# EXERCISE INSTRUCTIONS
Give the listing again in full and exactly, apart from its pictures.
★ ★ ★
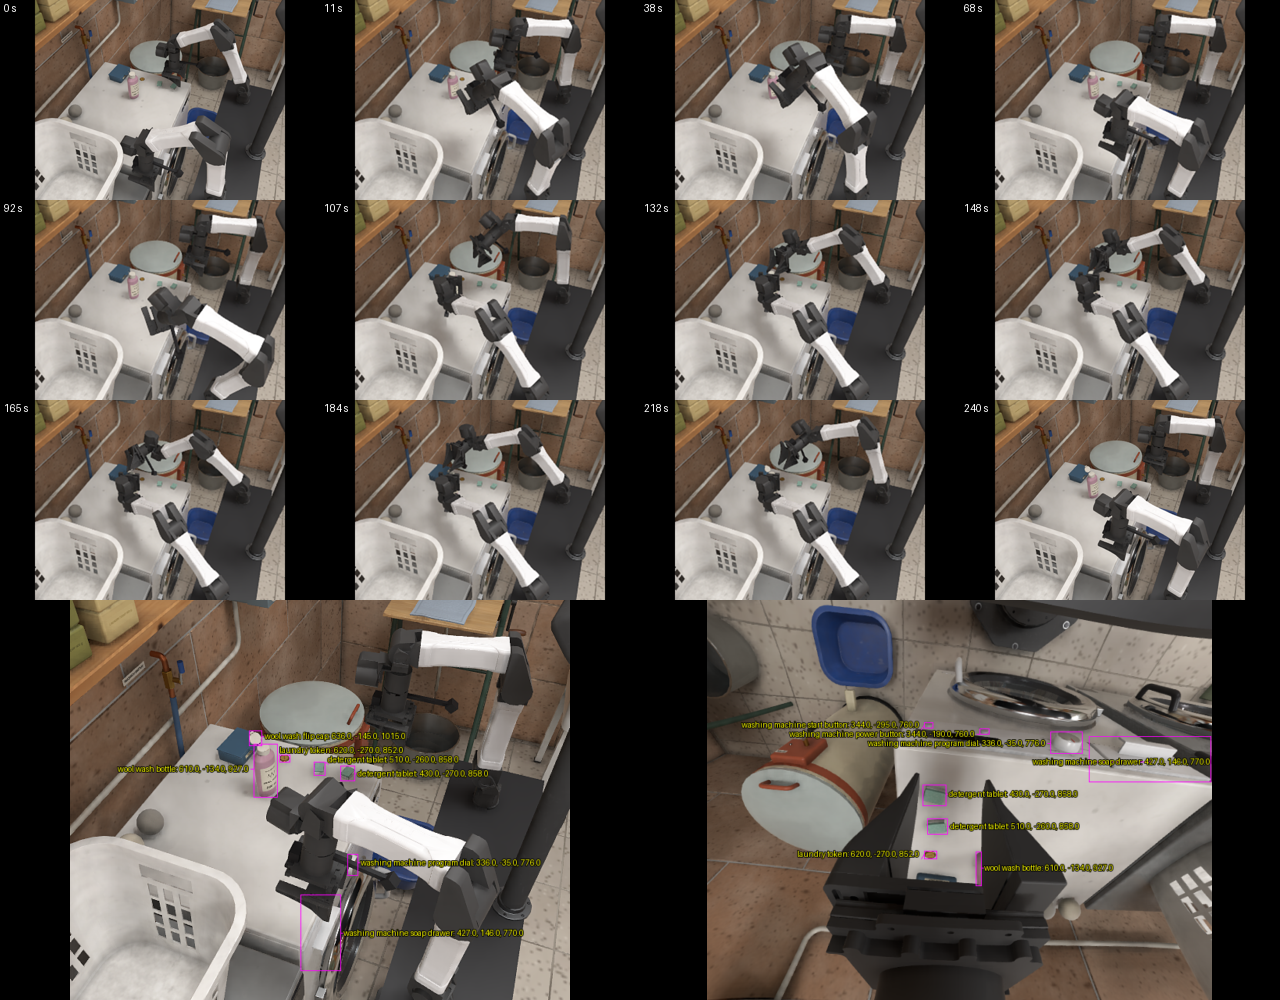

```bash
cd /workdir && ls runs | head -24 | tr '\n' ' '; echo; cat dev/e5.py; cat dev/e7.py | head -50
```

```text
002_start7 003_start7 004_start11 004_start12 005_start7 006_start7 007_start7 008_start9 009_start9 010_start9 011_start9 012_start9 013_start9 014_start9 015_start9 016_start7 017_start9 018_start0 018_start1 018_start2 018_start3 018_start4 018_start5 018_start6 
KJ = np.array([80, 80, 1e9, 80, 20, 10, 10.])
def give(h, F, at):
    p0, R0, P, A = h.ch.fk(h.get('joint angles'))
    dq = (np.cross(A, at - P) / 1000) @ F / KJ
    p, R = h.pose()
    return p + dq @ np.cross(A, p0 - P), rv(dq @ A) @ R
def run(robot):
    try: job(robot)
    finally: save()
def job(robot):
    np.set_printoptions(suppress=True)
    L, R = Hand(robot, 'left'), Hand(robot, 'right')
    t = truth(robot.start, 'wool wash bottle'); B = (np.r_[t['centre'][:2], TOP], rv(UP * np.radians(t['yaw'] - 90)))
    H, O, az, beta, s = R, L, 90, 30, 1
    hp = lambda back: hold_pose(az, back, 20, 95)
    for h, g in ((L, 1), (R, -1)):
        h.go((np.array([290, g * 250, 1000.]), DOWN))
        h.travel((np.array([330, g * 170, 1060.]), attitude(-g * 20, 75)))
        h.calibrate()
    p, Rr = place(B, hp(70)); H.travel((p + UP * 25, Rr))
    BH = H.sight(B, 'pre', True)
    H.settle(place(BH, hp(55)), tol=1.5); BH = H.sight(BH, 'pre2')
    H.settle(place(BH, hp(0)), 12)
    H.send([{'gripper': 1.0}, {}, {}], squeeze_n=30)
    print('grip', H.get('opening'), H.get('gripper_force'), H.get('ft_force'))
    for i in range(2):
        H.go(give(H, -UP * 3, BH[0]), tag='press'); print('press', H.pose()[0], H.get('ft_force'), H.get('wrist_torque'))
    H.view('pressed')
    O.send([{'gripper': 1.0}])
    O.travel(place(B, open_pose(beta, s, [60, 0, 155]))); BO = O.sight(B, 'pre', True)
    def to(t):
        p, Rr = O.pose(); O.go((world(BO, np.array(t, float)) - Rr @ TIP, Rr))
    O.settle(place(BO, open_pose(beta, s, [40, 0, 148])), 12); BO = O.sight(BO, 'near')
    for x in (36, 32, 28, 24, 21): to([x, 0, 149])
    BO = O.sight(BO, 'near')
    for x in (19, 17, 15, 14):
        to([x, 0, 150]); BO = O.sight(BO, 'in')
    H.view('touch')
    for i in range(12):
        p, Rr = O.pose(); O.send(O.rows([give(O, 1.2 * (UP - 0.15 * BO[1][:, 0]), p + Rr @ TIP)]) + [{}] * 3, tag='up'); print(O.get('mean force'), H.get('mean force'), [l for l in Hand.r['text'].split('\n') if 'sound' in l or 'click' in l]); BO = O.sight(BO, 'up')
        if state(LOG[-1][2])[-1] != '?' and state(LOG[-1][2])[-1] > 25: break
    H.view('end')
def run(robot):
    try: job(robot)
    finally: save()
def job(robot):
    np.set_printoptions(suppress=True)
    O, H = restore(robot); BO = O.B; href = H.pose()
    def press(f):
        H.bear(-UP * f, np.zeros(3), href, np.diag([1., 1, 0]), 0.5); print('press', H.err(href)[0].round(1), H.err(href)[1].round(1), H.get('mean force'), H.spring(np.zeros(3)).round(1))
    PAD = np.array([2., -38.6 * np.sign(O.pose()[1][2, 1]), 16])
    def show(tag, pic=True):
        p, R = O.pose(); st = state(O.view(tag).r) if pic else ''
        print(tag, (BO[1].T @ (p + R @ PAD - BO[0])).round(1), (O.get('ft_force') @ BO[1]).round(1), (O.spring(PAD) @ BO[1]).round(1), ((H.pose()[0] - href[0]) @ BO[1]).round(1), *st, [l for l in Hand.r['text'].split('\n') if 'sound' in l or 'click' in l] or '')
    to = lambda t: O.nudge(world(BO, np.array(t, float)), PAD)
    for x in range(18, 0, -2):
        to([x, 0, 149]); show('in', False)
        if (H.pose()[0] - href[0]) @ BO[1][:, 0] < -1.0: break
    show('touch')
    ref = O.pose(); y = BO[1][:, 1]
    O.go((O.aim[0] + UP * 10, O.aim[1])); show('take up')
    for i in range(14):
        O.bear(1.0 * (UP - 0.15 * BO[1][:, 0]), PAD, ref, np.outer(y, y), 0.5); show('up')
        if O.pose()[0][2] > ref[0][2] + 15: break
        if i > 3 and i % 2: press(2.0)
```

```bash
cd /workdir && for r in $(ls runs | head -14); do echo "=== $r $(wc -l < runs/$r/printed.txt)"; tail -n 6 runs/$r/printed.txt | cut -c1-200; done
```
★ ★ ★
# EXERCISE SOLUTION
```bash
cd /workdir && ls runs | head -24 | tr '\n' ' '; echo; cat dev/e5.py; cat dev/e7.py | head -50
```

```text
002_start7 003_start7 004_start11 004_start12 005_start7 006_start7 007_start7 008_start9 009_start9 010_start9 011_start9 012_start9 013_start9 014_start9 015_start9 016_start7 017_start9 018_start0 018_start1 018_start2 018_start3 018_start4 018_start5 018_start6 
KJ = np.array([80, 80, 1e9, 80, 20, 10, 10.])
def give(h, F, at):
    p0, R0, P, A = h.ch.fk(h.get('joint angles'))
    dq = (np.cross(A, at - P) / 1000) @ F / KJ
    p, R = h.pose()
    return p + dq @ np.cross(A, p0 - P), rv(dq @ A) @ R
def run(robot):
    try: job(robot)
    finally: save()
def job(robot):
    np.set_printoptions(suppress=True)
    L, R = Hand(robot, 'left'), Hand(robot, 'right')
    t = truth(robot.start, 'wool wash bottle'); B = (np.r_[t['centre'][:2], TOP], rv(UP * np.radians(t['yaw'] - 90)))
    H, O, az, beta, s = R, L, 90, 30, 1
    hp = lambda back: hold_pose(az, back, 20, 95)
    for h, g in ((L, 1), (R, -1)):
        h.go((np.array([290, g * 250, 1000.]), DOWN))
        h.travel((np.array([330, g * 170, 1060.]), attitude(-g * 20, 75)))
        h.calibrate()
    p, Rr = place(B, hp(70)); H.travel((p + UP * 25, Rr))
    BH = H.sight(B, 'pre', True)
    H.settle(place(BH, hp(55)), tol=1.5); BH = H.sight(BH, 'pre2')
    H.settle(place(BH, hp(0)), 12)
    H.send([{'gripper': 1.0}, {}, {}], squeeze_n=30)
    print('grip', H.get('opening'), H.get('gripper_force'), H.get('ft_force'))
    for i in range(2):
        H.go(give(H, -UP * 3, BH[0]), tag='press'); print('press', H.pose()[0], H.get('ft_force'), H.get('wrist_torque'))
    H.view('pressed')
    O.send([{'gripper': 1.0}])
    O.travel(place(B, open_pose(beta, s, [60, 0, 155]))); BO = O.sight(B, 'pre', True)
    def to(t):
        p, Rr = O.pose(); O.go((world(BO, np.array(t, float)) - Rr @ TIP, Rr))
    O.settle(place(BO, open_pose(beta, s, [40, 0, 148])), 12); BO = O.sight(BO, 'near')
    for x in (36, 32, 28, 24, 21): to([x, 0, 149])
    BO = O.sight(BO, 'near')
    for x in (19, 17, 15, 14):
        to([x, 0, 150]); BO = O.sight(BO, 'in')
    H.view('touch')
    for i in range(12):
        p, Rr = O.pose(); O.send(O.rows([give(O, 1.2 * (UP - 0.15 * BO[1][:, 0]), p + Rr @ TIP)]) + [{}] * 3, tag='up'); print(O.get('mean force'), H.get('mean force'), [l for l in Hand.r['text'].split('\n') if 'sound' in l or 'click' in l]); BO = O.sight(BO, 'up')
        if state(LOG[-1][2])[-1] != '?' and state(LOG[-1][2])[-1] > 25: break
    H.view('end')
def run(robot):
    try: job(robot)
    finally: save()
def job(robot):
    np.set_printoptions(suppress=True)
    O, H = restore(robot); BO = O.B; href = H.pose()
    def press(f):
        H.bear(-UP * f, np.zeros(3), href, np.diag([1., 1, 0]), 0.5); print('press', H.err(href)[0].round(1), H.err(href)[1].round(1), H.get('mean force'), H.spring(np.zeros(3)).round(1))
    PAD = np.array([2., -38.6 * np.sign(O.pose()[1][2, 1]), 16])
    def show(tag, pic=True):
        p, R = O.pose(); st = state(O.view(tag).r) if pic else ''
        print(tag, (BO[1].T @ (p + R @ PAD - BO[0])).round(1), (O.get('ft_force') @ BO[1]).round(1), (O.spring(PAD) @ BO[1]).round(1), ((H.pose()[0] - href[0]) @ BO[1]).round(1), *st, [l for l in Hand.r['text'].split('\n') if 'sound' in l or 'click' in l] or '')
    to = lambda t: O.nudge(world(BO, np.array(t, float)), PAD)
    for x in range(18, 0, -2):
        to([x, 0, 149]); show('in', False)
        if (H.pose()[0] - href[0]) @ BO[1][:, 0] < -1.0: break
    show('touch')
    ref = O.pose(); y = BO[1][:, 1]
    O.go((O.aim[0] + UP * 10, O.aim[1])); show('take up')
    for i in range(14):
        O.bear(1.0 * (UP - 0.15 * BO[1][:, 0]), PAD, ref, np.outer(y, y), 0.5); show('up')
        if O.pose()[0][2] > ref[0][2] + 15: break
        if i > 3 and i % 2: press(2.0)
```

```bash
cd /workdir && for r in $(ls runs | head -14); do echo "=== $r $(wc -l < runs/$r/printed.txt)"; tail -n 6 runs/$r/printed.txt | cut -c1-200; done
```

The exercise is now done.